Very well said, PPs. I agree 100%. Healthy baby and healthy mom are the ultimate goal and when all is said and done, nothing else matters. I am 35 weeks and 3 days and considered high risk due to 2 losses, incompetent cervix and cerclage. My planned C-section is scheduled for 4 weeks from today. My perinatologist's office actually has a sign informing patients that they don't participate in birth plans. Frankly, I don't give a s**t about my birth experience and I'm not trying to make a statement. What I want is a healthy baby, no matter how she gets here. After what I've been through, I'm just happy to have gotten this far.

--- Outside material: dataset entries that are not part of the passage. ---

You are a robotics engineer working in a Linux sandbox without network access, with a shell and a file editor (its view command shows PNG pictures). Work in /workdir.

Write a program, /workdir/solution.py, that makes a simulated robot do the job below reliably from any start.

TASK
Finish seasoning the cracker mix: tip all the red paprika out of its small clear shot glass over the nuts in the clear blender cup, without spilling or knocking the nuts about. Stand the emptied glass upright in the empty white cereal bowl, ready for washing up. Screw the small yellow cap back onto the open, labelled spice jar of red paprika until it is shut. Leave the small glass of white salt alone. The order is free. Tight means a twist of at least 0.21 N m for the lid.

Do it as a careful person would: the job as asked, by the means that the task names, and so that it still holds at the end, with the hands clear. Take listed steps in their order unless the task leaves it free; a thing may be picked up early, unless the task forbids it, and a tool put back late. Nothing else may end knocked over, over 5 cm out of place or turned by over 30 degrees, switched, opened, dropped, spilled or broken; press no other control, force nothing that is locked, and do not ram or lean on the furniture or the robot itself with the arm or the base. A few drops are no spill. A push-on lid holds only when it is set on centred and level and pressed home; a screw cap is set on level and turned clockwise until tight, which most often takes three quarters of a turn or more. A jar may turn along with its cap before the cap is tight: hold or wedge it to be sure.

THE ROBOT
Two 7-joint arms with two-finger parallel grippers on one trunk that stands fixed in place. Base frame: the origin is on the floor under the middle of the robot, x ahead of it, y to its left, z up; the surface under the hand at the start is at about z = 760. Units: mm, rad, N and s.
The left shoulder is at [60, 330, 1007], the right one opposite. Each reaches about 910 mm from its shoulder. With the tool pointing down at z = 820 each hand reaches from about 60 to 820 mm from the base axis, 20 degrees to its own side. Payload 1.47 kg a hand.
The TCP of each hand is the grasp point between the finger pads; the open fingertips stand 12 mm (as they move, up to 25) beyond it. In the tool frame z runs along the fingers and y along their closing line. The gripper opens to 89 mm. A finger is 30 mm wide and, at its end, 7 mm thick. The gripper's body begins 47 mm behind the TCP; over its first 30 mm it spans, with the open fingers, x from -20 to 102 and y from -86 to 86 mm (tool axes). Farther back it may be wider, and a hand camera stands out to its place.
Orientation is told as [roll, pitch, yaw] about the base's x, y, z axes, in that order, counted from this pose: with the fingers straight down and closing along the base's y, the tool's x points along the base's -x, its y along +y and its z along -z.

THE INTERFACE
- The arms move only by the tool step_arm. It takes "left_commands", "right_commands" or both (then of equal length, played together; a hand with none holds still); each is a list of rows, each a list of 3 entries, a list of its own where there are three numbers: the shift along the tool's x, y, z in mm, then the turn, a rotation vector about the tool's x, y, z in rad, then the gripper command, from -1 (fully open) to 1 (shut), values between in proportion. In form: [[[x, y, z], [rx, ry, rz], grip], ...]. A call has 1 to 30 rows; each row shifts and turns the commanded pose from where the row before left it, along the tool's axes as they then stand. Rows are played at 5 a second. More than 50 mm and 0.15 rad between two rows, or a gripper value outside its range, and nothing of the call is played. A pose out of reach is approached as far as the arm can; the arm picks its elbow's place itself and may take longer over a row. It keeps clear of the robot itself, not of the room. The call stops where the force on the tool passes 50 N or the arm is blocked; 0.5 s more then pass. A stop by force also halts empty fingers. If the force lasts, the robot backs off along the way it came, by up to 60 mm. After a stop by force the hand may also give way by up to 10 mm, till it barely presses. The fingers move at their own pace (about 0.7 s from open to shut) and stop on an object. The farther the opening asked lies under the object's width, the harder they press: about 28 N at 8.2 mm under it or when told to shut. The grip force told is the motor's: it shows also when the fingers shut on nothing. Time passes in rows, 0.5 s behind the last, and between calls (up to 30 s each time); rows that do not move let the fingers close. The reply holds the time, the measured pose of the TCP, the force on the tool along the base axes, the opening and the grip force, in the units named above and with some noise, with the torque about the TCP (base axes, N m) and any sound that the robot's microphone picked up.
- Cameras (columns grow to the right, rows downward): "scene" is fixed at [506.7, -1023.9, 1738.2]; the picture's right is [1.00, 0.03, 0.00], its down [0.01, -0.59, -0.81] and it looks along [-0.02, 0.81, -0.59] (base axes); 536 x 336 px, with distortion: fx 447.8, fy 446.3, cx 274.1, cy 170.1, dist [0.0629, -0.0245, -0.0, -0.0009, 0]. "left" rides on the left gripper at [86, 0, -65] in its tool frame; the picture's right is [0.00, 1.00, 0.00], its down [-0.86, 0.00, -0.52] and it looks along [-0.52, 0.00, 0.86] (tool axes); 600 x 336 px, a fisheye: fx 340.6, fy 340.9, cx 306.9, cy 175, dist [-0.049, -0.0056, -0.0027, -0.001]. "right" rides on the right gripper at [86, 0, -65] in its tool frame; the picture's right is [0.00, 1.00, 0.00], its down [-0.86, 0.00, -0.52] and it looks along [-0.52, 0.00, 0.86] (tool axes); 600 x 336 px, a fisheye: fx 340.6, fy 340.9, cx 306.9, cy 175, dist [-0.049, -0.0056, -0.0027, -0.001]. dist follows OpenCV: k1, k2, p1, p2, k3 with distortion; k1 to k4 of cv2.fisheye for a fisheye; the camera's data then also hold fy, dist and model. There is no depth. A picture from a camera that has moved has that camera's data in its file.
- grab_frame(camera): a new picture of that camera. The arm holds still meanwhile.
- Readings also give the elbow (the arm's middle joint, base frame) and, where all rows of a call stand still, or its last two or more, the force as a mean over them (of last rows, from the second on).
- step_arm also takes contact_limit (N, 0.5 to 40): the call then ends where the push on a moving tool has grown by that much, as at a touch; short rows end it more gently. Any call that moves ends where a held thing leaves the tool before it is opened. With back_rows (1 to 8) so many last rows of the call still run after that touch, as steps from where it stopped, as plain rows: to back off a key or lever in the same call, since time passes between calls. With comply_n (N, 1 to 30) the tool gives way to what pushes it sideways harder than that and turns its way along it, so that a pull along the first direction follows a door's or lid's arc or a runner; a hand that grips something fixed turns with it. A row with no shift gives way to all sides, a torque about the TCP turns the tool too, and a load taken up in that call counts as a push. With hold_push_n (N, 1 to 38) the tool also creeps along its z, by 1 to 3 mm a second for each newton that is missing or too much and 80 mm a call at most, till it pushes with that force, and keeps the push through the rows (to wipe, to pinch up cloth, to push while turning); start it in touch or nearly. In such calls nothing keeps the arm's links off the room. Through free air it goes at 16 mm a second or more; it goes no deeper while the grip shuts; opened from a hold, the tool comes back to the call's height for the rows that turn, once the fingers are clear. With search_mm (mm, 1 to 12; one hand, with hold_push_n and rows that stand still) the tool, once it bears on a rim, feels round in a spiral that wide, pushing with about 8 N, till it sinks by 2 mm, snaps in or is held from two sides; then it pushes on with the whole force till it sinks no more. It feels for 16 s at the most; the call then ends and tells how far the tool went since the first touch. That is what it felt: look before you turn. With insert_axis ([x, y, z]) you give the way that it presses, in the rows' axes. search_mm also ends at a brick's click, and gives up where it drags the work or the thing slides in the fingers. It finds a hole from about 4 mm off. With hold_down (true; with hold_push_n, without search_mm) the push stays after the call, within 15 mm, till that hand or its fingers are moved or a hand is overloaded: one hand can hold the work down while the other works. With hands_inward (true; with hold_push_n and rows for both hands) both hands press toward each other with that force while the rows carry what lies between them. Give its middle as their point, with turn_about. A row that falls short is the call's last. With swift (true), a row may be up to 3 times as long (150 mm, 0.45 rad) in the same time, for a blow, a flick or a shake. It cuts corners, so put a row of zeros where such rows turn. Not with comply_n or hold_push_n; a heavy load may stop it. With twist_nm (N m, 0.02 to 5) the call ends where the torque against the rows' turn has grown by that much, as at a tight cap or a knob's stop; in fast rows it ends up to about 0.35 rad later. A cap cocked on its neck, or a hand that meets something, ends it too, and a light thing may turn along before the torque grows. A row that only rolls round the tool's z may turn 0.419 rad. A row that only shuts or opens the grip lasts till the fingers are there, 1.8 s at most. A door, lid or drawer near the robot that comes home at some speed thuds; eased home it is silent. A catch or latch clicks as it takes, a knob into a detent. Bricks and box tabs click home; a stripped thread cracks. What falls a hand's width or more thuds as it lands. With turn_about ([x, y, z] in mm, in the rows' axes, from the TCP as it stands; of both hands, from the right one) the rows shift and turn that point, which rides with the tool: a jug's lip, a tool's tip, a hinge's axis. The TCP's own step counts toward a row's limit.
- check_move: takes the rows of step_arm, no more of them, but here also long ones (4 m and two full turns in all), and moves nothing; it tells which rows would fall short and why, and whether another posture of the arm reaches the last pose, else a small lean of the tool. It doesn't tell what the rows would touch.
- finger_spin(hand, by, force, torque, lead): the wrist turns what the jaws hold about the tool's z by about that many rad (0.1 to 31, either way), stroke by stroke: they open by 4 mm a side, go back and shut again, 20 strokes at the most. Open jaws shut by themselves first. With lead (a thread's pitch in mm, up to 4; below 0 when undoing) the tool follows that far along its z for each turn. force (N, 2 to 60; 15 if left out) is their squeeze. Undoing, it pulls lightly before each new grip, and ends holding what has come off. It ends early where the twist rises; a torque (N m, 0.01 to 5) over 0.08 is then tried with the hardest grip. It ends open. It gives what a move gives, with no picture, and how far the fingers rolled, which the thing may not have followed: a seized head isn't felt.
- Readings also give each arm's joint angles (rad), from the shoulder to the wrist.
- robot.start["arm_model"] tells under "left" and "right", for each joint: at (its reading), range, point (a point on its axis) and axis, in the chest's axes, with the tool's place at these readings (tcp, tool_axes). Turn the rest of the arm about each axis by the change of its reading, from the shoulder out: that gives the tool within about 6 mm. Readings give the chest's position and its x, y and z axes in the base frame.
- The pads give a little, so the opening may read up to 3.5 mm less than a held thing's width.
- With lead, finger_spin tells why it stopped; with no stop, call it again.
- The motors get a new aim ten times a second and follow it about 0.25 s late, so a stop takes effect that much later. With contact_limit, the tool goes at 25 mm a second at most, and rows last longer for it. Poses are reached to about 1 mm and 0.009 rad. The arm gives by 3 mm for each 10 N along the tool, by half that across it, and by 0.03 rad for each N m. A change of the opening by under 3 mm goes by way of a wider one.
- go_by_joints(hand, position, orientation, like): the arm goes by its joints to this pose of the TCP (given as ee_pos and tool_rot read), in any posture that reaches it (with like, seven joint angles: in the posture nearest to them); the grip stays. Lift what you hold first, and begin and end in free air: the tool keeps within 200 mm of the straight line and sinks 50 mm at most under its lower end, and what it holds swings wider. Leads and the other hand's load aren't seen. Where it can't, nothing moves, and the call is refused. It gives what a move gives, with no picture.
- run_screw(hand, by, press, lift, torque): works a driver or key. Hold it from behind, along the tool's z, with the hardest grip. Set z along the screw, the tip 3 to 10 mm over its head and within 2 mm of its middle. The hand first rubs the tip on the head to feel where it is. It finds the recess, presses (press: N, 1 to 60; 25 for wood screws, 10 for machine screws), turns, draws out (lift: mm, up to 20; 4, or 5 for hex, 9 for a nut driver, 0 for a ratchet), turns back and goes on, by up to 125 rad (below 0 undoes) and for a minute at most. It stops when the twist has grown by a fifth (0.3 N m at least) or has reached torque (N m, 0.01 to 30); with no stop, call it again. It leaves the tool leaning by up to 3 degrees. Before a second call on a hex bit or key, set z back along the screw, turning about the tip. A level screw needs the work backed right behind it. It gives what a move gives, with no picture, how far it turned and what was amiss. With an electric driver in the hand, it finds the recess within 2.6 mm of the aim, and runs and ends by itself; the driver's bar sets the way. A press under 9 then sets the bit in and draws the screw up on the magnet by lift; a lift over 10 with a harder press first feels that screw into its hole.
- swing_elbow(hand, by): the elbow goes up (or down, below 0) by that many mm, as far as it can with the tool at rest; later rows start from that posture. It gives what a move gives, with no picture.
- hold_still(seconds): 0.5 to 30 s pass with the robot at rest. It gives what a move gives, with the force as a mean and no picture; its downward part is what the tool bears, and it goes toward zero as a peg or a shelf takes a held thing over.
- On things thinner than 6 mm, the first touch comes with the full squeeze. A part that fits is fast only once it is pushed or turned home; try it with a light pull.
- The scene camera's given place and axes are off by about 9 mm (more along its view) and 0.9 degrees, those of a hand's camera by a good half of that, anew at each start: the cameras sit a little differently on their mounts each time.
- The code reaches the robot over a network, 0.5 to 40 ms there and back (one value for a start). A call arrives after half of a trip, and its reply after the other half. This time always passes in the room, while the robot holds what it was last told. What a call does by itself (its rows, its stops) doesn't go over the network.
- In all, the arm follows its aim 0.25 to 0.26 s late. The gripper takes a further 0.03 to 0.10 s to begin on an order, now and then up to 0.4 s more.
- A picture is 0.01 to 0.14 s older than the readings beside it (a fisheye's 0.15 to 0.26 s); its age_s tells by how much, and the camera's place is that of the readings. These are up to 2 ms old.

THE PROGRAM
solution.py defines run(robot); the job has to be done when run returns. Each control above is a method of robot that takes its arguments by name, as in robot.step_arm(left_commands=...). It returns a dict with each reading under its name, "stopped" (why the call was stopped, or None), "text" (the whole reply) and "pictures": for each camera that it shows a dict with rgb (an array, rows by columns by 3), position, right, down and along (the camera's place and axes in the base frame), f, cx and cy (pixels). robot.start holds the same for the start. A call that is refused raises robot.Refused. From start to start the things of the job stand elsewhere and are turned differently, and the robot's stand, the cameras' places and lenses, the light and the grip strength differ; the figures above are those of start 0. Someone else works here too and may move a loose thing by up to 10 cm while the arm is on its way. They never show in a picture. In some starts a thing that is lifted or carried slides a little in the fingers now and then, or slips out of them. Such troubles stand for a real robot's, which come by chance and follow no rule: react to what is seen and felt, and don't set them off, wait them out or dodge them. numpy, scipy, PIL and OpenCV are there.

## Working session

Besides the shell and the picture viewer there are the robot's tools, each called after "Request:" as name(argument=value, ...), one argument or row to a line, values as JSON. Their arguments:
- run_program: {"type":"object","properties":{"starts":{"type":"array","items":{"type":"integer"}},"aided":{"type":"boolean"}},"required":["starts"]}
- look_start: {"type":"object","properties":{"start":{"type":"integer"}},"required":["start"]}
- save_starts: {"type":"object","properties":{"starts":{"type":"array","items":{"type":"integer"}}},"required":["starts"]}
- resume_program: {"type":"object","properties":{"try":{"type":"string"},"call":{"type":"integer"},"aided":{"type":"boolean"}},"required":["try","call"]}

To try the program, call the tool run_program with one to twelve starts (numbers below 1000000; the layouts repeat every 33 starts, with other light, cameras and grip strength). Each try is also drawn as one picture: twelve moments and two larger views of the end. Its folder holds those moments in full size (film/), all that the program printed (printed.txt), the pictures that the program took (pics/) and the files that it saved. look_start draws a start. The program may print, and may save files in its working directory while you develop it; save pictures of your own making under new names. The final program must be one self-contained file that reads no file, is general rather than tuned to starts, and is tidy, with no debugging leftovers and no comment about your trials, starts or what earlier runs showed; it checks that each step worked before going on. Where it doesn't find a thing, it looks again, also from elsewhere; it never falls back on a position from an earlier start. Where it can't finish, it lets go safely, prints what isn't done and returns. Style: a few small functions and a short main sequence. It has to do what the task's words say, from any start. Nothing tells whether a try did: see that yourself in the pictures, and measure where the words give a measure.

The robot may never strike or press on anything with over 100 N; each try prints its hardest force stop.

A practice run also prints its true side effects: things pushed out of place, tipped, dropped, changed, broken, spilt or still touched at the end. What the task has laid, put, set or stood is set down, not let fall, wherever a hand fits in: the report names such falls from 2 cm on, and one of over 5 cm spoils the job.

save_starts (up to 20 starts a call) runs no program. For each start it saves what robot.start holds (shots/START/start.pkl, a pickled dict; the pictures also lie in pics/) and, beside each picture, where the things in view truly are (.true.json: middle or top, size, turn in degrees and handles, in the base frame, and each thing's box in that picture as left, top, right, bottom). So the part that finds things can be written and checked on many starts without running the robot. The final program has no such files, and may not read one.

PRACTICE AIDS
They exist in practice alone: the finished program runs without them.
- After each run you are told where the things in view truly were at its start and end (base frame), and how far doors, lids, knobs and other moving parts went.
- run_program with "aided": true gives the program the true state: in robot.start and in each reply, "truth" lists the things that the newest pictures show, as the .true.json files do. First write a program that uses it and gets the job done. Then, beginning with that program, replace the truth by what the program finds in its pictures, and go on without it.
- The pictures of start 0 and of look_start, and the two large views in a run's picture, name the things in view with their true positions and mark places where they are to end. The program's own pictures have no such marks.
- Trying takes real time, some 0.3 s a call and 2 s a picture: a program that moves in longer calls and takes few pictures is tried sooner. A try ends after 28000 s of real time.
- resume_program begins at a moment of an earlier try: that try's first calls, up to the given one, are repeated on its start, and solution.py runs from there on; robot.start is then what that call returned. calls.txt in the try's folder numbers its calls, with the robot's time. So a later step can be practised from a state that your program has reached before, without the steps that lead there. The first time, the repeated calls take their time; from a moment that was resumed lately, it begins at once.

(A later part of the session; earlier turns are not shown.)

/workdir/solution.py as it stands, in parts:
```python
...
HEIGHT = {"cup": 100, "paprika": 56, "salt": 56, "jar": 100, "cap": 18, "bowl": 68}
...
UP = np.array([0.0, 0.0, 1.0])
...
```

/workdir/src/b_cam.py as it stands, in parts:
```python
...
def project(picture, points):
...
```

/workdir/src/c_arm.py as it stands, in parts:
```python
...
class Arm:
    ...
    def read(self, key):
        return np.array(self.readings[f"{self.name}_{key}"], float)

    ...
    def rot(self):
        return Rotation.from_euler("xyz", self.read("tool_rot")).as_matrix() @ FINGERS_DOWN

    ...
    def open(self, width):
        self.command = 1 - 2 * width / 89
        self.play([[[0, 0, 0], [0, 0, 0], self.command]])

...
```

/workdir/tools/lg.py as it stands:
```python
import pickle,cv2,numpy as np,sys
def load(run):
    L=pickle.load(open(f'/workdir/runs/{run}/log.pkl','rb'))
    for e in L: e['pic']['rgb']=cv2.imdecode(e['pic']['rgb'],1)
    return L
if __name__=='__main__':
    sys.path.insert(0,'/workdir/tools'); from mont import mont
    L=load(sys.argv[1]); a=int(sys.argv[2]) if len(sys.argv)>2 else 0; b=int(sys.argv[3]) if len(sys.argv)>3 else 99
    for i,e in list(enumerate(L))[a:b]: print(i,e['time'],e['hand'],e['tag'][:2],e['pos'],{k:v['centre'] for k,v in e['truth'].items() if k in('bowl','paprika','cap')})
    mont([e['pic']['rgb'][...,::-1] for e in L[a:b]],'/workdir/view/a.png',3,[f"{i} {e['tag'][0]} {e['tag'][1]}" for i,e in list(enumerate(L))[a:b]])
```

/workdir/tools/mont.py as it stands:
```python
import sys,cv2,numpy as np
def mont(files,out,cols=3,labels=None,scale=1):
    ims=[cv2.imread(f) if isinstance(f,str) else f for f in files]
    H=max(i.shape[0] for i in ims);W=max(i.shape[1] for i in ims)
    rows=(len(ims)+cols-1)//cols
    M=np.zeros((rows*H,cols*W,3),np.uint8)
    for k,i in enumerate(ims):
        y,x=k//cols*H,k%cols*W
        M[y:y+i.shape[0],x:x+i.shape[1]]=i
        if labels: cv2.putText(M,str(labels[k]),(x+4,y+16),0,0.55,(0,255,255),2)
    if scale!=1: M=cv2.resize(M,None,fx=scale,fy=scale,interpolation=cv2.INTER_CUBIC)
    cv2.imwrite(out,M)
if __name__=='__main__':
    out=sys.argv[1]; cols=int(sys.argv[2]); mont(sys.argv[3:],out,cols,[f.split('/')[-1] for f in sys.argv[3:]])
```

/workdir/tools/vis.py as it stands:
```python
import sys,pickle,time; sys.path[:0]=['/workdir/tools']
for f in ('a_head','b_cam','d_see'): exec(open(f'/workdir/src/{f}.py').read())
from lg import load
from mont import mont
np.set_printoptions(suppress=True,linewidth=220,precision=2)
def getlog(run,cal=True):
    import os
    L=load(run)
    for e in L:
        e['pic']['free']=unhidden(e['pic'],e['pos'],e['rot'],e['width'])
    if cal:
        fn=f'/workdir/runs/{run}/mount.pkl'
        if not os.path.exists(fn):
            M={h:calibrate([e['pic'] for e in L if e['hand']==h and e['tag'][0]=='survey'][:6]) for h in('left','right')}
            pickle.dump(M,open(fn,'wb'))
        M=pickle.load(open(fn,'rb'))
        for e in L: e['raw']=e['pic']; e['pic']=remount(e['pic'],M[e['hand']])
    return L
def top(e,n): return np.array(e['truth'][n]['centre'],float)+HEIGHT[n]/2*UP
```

Modern medicine is not the devil and it is irresponsible for the natural birth/homebirth movement to demonize medical intervention and mislead people like this couple into making ill-informed decisions that can result in tragedy. This woman was simply not a candidate for home birth. She was advised of this by Birthcare, a group of certified nurse midwives, but she chose to ignore their advice because she "preferred" to give birth at home. At some point, preferences and birth plans and "ideal birth scenarios" must be sacrificed in the interest of the safe delivery of a healthy baby. |
I know for an absolute fact that there have been multiple deaths with Karen Carr. I work at a local hospital and we have had several in the past 9 months come in who have died and should not have had their been someone competent present. |
"The thing is, that this death could have been prevented with a C-section."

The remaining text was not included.